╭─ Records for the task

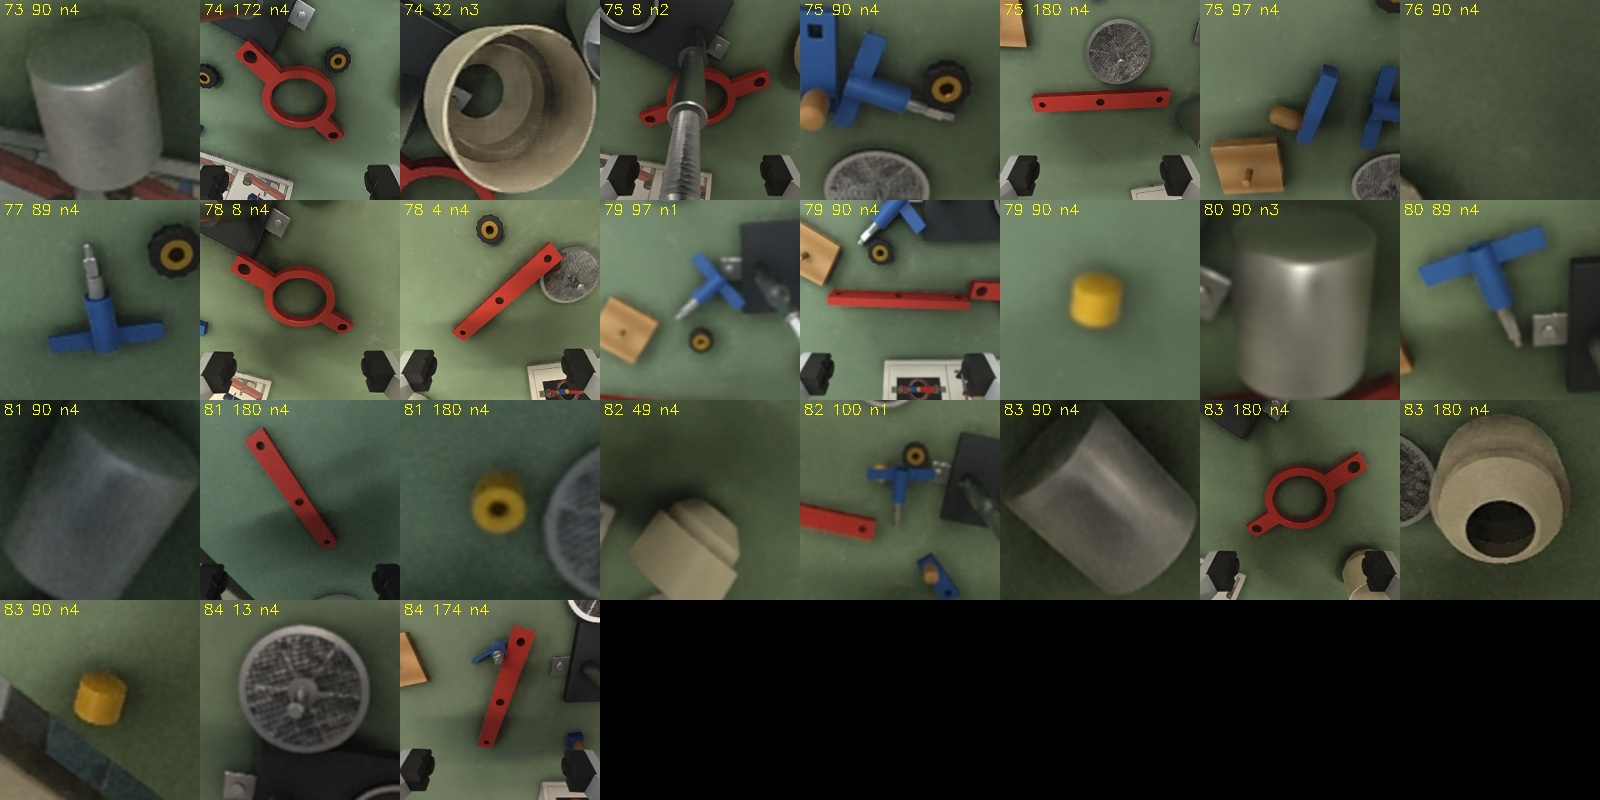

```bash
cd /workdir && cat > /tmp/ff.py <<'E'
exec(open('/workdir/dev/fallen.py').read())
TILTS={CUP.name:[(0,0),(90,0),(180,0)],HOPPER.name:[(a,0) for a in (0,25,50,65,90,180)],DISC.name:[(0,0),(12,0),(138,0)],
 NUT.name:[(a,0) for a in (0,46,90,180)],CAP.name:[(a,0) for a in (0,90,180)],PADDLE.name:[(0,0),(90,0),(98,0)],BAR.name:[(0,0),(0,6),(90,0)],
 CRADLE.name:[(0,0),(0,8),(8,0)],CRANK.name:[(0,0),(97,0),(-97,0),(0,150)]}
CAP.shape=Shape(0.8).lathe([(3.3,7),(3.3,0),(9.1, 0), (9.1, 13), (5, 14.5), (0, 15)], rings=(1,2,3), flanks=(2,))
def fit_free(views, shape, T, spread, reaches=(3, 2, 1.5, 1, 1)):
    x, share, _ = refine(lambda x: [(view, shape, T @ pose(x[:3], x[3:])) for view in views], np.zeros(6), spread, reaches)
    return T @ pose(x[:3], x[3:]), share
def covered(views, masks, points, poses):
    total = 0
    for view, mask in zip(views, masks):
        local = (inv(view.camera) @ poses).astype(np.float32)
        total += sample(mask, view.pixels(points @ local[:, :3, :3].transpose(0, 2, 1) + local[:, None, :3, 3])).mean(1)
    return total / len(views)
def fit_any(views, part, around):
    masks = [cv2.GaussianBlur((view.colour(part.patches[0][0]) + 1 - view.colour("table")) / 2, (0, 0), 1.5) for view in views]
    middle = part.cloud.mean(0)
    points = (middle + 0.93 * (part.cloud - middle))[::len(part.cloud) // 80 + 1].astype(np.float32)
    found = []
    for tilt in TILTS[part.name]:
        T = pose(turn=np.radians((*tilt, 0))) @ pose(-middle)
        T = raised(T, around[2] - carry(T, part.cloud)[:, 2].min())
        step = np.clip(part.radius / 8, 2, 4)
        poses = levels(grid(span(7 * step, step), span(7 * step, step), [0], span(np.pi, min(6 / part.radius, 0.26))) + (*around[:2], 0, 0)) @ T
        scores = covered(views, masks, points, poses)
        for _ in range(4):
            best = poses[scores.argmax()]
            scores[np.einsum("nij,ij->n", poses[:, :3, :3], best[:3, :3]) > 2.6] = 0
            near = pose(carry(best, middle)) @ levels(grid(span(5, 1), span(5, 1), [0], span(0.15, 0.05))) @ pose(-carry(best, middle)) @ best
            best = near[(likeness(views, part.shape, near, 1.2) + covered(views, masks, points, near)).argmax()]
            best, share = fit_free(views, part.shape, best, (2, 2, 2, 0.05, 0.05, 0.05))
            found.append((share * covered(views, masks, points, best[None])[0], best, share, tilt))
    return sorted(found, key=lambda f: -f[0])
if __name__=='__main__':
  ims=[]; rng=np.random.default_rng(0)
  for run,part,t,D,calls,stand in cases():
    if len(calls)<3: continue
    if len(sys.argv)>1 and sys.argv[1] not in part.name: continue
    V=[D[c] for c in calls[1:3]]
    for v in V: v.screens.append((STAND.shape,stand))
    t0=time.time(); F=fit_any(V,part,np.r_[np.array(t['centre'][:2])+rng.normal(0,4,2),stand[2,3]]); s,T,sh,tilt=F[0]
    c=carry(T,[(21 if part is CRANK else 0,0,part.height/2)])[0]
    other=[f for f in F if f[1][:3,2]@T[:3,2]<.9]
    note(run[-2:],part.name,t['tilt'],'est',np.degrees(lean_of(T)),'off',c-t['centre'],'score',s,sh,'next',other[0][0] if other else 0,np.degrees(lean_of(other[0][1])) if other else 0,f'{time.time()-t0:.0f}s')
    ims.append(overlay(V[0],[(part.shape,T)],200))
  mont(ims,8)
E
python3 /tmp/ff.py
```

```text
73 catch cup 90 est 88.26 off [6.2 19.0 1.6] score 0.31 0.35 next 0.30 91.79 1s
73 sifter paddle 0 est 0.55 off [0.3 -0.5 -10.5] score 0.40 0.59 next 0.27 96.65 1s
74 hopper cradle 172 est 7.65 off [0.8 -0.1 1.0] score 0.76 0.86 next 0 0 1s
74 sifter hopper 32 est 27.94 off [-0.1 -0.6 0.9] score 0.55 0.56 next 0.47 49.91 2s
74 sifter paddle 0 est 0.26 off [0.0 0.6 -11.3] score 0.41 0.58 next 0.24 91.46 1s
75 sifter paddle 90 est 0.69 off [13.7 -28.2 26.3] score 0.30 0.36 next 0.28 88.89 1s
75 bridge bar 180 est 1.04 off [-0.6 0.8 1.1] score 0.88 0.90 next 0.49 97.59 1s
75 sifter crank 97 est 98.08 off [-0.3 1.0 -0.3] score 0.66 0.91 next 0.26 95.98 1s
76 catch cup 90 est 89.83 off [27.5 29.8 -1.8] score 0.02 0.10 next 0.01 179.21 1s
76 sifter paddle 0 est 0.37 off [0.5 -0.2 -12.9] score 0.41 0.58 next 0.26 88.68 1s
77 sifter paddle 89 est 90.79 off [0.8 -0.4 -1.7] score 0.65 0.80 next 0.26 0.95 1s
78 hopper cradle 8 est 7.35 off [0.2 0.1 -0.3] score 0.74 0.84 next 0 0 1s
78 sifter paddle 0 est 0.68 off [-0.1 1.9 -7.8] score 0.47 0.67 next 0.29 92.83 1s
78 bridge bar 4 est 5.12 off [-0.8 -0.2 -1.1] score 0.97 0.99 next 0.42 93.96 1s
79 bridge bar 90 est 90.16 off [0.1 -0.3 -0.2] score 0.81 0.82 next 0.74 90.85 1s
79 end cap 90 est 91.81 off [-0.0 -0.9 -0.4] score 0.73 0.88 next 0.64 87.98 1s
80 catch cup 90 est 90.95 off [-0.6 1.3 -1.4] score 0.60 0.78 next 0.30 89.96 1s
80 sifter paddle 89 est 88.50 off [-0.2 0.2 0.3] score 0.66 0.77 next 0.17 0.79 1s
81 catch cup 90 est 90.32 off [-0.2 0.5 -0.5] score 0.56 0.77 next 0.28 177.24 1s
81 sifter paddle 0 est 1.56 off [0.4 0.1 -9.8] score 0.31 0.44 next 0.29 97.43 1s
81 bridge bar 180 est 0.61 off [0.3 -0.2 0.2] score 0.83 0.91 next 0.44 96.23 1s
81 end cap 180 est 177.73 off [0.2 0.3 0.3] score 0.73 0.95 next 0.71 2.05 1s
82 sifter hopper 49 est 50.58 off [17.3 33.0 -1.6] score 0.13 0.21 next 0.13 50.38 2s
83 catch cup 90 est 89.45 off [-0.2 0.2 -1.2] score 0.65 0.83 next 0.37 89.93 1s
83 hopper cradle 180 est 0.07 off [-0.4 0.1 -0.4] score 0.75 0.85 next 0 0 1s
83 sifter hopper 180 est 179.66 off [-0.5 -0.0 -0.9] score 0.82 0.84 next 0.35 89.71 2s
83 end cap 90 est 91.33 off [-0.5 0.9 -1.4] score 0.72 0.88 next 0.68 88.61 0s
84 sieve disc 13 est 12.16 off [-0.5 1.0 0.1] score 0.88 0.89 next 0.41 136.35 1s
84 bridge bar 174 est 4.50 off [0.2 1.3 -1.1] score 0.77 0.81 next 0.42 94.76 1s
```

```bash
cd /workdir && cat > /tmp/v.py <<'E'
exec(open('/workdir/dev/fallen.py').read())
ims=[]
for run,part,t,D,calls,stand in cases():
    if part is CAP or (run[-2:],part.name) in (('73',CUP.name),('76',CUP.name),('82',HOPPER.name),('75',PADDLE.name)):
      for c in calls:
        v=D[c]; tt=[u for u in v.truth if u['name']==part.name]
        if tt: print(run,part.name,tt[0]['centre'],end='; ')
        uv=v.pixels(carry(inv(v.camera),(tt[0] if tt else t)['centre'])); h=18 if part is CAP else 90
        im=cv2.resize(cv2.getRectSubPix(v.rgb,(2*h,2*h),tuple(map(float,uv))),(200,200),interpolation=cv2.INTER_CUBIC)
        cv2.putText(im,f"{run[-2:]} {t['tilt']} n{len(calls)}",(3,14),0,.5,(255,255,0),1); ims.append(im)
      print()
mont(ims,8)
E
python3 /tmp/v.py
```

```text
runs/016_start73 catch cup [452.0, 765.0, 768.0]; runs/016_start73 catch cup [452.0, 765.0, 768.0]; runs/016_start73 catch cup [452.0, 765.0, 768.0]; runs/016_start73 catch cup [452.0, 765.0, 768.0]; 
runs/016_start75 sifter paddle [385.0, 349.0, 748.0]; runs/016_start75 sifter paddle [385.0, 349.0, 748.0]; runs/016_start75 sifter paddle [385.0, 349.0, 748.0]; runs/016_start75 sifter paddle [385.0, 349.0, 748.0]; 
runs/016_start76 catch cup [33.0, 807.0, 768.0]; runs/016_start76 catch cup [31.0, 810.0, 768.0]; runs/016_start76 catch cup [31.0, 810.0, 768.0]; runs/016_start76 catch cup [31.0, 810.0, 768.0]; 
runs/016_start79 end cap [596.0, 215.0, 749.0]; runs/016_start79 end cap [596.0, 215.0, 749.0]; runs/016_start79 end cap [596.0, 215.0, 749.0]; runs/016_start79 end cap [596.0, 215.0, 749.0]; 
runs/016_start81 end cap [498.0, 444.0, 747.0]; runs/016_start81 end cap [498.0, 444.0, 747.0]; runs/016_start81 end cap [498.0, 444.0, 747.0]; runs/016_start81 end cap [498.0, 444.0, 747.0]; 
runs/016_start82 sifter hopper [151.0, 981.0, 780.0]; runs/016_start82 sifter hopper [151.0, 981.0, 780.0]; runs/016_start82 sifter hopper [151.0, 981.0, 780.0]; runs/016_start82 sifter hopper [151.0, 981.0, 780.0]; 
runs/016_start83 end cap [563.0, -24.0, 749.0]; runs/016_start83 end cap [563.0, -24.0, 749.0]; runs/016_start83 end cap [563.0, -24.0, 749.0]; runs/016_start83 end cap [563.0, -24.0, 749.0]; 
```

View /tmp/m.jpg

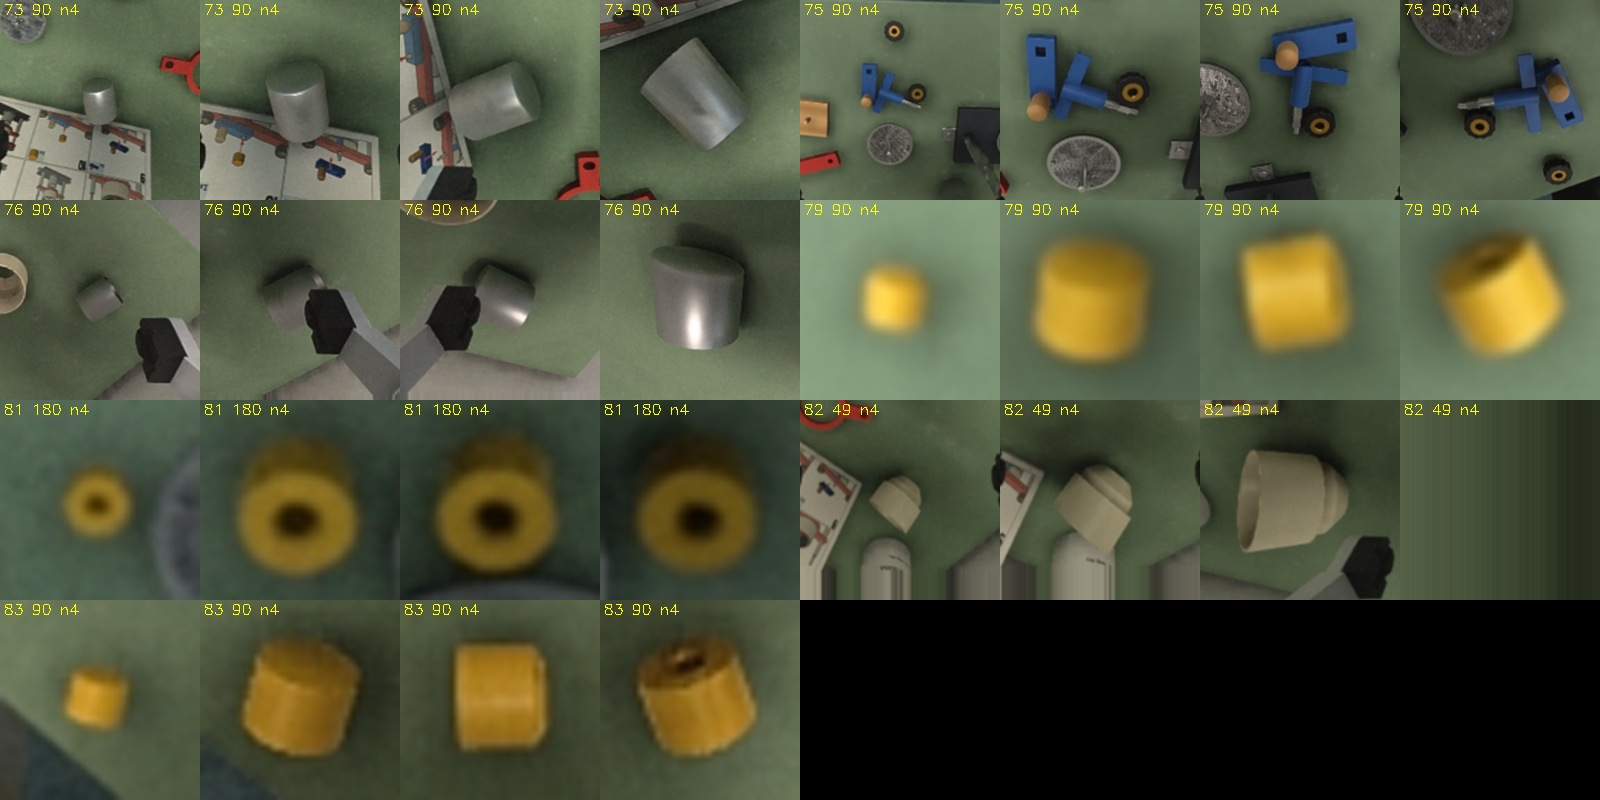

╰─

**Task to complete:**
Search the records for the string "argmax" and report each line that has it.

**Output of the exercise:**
            best = poses[scores.argmax()]
            best = near[(likeness(views, part.shape, near, 1.2) + covered(views, masks, points, near)).argmax()]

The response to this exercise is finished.